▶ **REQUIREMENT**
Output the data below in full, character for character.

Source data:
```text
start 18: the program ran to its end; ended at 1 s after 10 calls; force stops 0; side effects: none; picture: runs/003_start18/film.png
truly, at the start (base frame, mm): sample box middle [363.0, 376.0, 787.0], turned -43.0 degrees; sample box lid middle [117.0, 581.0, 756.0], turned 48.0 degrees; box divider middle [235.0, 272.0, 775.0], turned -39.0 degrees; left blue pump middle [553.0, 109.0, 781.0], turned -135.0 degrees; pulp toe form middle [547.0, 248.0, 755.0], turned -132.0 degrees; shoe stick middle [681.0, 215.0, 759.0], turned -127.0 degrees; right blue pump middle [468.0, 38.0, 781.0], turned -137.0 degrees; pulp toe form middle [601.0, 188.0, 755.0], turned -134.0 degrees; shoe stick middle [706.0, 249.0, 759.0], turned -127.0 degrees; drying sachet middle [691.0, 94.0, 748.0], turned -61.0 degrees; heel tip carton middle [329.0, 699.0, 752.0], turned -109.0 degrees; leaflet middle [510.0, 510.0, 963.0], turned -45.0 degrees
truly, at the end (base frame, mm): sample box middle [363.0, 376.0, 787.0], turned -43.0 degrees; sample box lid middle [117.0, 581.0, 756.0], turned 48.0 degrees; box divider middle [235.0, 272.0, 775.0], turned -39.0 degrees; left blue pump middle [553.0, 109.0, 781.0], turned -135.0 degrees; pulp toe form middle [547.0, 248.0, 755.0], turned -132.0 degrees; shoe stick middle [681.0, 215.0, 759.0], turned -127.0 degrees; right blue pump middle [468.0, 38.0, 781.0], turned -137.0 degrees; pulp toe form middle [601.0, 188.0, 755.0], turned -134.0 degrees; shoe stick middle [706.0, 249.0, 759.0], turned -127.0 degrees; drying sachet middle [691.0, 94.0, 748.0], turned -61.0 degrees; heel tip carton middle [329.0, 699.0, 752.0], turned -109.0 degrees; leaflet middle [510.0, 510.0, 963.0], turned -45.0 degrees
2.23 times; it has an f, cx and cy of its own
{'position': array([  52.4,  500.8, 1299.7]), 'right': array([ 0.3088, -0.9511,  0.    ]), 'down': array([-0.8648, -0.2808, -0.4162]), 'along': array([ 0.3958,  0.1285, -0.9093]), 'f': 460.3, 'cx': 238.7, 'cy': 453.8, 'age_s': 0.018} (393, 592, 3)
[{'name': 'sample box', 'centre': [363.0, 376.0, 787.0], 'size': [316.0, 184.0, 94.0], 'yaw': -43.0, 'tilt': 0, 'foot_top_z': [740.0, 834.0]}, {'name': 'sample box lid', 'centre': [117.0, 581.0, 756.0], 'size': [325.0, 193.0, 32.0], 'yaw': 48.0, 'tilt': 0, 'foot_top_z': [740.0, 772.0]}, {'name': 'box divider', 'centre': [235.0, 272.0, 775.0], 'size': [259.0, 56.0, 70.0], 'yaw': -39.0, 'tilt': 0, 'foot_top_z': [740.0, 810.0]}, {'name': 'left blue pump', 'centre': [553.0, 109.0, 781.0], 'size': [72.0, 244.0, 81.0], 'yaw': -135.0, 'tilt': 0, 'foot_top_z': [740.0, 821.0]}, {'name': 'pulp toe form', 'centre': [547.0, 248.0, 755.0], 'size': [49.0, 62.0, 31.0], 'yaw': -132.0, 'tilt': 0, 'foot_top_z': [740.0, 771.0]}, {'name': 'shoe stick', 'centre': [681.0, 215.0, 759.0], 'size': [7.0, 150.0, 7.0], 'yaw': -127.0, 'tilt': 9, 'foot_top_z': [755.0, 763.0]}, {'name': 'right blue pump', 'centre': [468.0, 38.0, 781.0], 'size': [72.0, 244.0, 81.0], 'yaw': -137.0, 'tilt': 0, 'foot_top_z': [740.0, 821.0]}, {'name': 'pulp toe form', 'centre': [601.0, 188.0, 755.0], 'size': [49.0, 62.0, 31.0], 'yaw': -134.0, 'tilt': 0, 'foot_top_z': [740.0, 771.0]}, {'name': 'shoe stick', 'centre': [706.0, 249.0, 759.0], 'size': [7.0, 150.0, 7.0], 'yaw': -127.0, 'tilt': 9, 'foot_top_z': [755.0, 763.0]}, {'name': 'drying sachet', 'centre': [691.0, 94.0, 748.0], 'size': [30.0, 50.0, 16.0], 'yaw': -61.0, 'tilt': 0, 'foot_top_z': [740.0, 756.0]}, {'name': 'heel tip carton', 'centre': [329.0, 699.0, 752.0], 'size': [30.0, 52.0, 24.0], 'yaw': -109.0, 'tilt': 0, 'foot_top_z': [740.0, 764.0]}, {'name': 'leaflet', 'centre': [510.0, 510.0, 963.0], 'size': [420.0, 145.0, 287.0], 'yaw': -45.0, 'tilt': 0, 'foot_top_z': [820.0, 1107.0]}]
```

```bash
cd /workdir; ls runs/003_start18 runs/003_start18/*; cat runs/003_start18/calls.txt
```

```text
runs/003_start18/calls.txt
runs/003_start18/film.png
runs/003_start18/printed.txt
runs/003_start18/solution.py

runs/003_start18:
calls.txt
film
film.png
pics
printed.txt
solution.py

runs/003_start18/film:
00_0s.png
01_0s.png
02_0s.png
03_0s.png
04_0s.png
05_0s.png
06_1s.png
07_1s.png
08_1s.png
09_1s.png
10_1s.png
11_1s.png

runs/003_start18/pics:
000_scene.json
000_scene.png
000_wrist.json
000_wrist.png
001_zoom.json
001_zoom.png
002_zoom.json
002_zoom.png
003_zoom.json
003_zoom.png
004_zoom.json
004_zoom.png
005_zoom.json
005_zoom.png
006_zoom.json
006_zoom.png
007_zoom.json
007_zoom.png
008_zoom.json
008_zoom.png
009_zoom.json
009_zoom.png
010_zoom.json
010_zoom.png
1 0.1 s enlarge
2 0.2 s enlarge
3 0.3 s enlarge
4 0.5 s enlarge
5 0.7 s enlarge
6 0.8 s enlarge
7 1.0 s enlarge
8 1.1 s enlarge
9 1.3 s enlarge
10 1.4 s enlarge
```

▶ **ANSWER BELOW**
```text
start 18: the program ran to its end; ended at 1 s after 10 calls; force stops 0; side effects: none; picture: runs/003_start18/film.png
truly, at the start (base frame, mm): sample box middle [363.0, 376.0, 787.0], turned -43.0 degrees; sample box lid middle [117.0, 581.0, 756.0], turned 48.0 degrees; box divider middle [235.0, 272.0, 775.0], turned -39.0 degrees; left blue pump middle [553.0, 109.0, 781.0], turned -135.0 degrees; pulp toe form middle [547.0, 248.0, 755.0], turned -132.0 degrees; shoe stick middle [681.0, 215.0, 759.0], turned -127.0 degrees; right blue pump middle [468.0, 38.0, 781.0], turned -137.0 degrees; pulp toe form middle [601.0, 188.0, 755.0], turned -134.0 degrees; shoe stick middle [706.0, 249.0, 759.0], turned -127.0 degrees; drying sachet middle [691.0, 94.0, 748.0], turned -61.0 degrees; heel tip carton middle [329.0, 699.0, 752.0], turned -109.0 degrees; leaflet middle [510.0, 510.0, 963.0], turned -45.0 degrees
truly, at the end (base frame, mm): sample box middle [363.0, 376.0, 787.0], turned -43.0 degrees; sample box lid middle [117.0, 581.0, 756.0], turned 48.0 degrees; box divider middle [235.0, 272.0, 775.0], turned -39.0 degrees; left blue pump middle [553.0, 109.0, 781.0], turned -135.0 degrees; pulp toe form middle [547.0, 248.0, 755.0], turned -132.0 degrees; shoe stick middle [681.0, 215.0, 759.0], turned -127.0 degrees; right blue pump middle [468.0, 38.0, 781.0], turned -137.0 degrees; pulp toe form middle [601.0, 188.0, 755.0], turned -134.0 degrees; shoe stick middle [706.0, 249.0, 759.0], turned -127.0 degrees; drying sachet middle [691.0, 94.0, 748.0], turned -61.0 degrees; heel tip carton middle [329.0, 699.0, 752.0], turned -109.0 degrees; leaflet middle [510.0, 510.0, 963.0], turned -45.0 degrees
2.23 times; it has an f, cx and cy of its own
{'position': array([  52.4,  500.8, 1299.7]), 'right': array([ 0.3088, -0.9511,  0.    ]), 'down': array([-0.8648, -0.2808, -0.4162]), 'along': array([ 0.3958,  0.1285, -0.9093]), 'f': 460.3, 'cx': 238.7, 'cy': 453.8, 'age_s': 0.018} (393, 592, 3)
[{'name': 'sample box', 'centre': [363.0, 376.0, 787.0], 'size': [316.0, 184.0, 94.0], 'yaw': -43.0, 'tilt': 0, 'foot_top_z': [740.0, 834.0]}, {'name': 'sample box lid', 'centre': [117.0, 581.0, 756.0], 'size': [325.0, 193.0, 32.0], 'yaw': 48.0, 'tilt': 0, 'foot_top_z': [740.0, 772.0]}, {'name': 'box divider', 'centre': [235.0, 272.0, 775.0], 'size': [259.0, 56.0, 70.0], 'yaw': -39.0, 'tilt': 0, 'foot_top_z': [740.0, 810.0]}, {'name': 'left blue pump', 'centre': [553.0, 109.0, 781.0], 'size': [72.0, 244.0, 81.0], 'yaw': -135.0, 'tilt': 0, 'foot_top_z': [740.0, 821.0]}, {'name': 'pulp toe form', 'centre': [547.0, 248.0, 755.0], 'size': [49.0, 62.0, 31.0], 'yaw': -132.0, 'tilt': 0, 'foot_top_z': [740.0, 771.0]}, {'name': 'shoe stick', 'centre': [681.0, 215.0, 759.0], 'size': [7.0, 150.0, 7.0], 'yaw': -127.0, 'tilt': 9, 'foot_top_z': [755.0, 763.0]}, {'name': 'right blue pump', 'centre': [468.0, 38.0, 781.0], 'size': [72.0, 244.0, 81.0], 'yaw': -137.0, 'tilt': 0, 'foot_top_z': [740.0, 821.0]}, {'name': 'pulp toe form', 'centre': [601.0, 188.0, 755.0], 'size': [49.0, 62.0, 31.0], 'yaw': -134.0, 'tilt': 0, 'foot_top_z': [740.0, 771.0]}, {'name': 'shoe stick', 'centre': [706.0, 249.0, 759.0], 'size': [7.0, 150.0, 7.0], 'yaw': -127.0, 'tilt': 9, 'foot_top_z': [755.0, 763.0]}, {'name': 'drying sachet', 'centre': [691.0, 94.0, 748.0], 'size': [30.0, 50.0, 16.0], 'yaw': -61.0, 'tilt': 0, 'foot_top_z': [740.0, 756.0]}, {'name': 'heel tip carton', 'centre': [329.0, 699.0, 752.0], 'size': [30.0, 52.0, 24.0], 'yaw': -109.0, 'tilt': 0, 'foot_top_z': [740.0, 764.0]}, {'name': 'leaflet', 'centre': [510.0, 510.0, 963.0], 'size': [420.0, 145.0, 287.0], 'yaw': -45.0, 'tilt': 0, 'foot_top_z': [820.0, 1107.0]}]
```

```bash
cd /workdir; ls runs/003_start18 runs/003_start18/*; cat runs/003_start18/calls.txt
```

```text
runs/003_start18/calls.txt
runs/003_start18/film.png
runs/003_start18/printed.txt
runs/003_start18/solution.py

runs/003_start18:
calls.txt
film
film.png
pics
printed.txt
solution.py

runs/003_start18/film:
00_0s.png
01_0s.png
02_0s.png
03_0s.png
04_0s.png
05_0s.png
06_1s.png
07_1s.png
08_1s.png
09_1s.png
10_1s.png
11_1s.png

runs/003_start18/pics:
000_scene.json
000_scene.png
000_wrist.json
000_wrist.png
001_zoom.json
001_zoom.png
002_zoom.json
002_zoom.png
003_zoom.json
003_zoom.png
004_zoom.json
004_zoom.png
005_zoom.json
005_zoom.png
006_zoom.json
006_zoom.png
007_zoom.json
007_zoom.png
008_zoom.json
008_zoom.png
009_zoom.json
009_zoom.png
010_zoom.json
010_zoom.png
1 0.1 s enlarge
2 0.2 s enlarge
3 0.3 s enlarge
4 0.5 s enlarge
5 0.7 s enlarge
6 0.8 s enlarge
7 1.0 s enlarge
8 1.1 s enlarge
9 1.3 s enlarge
10 1.4 s enlarge
```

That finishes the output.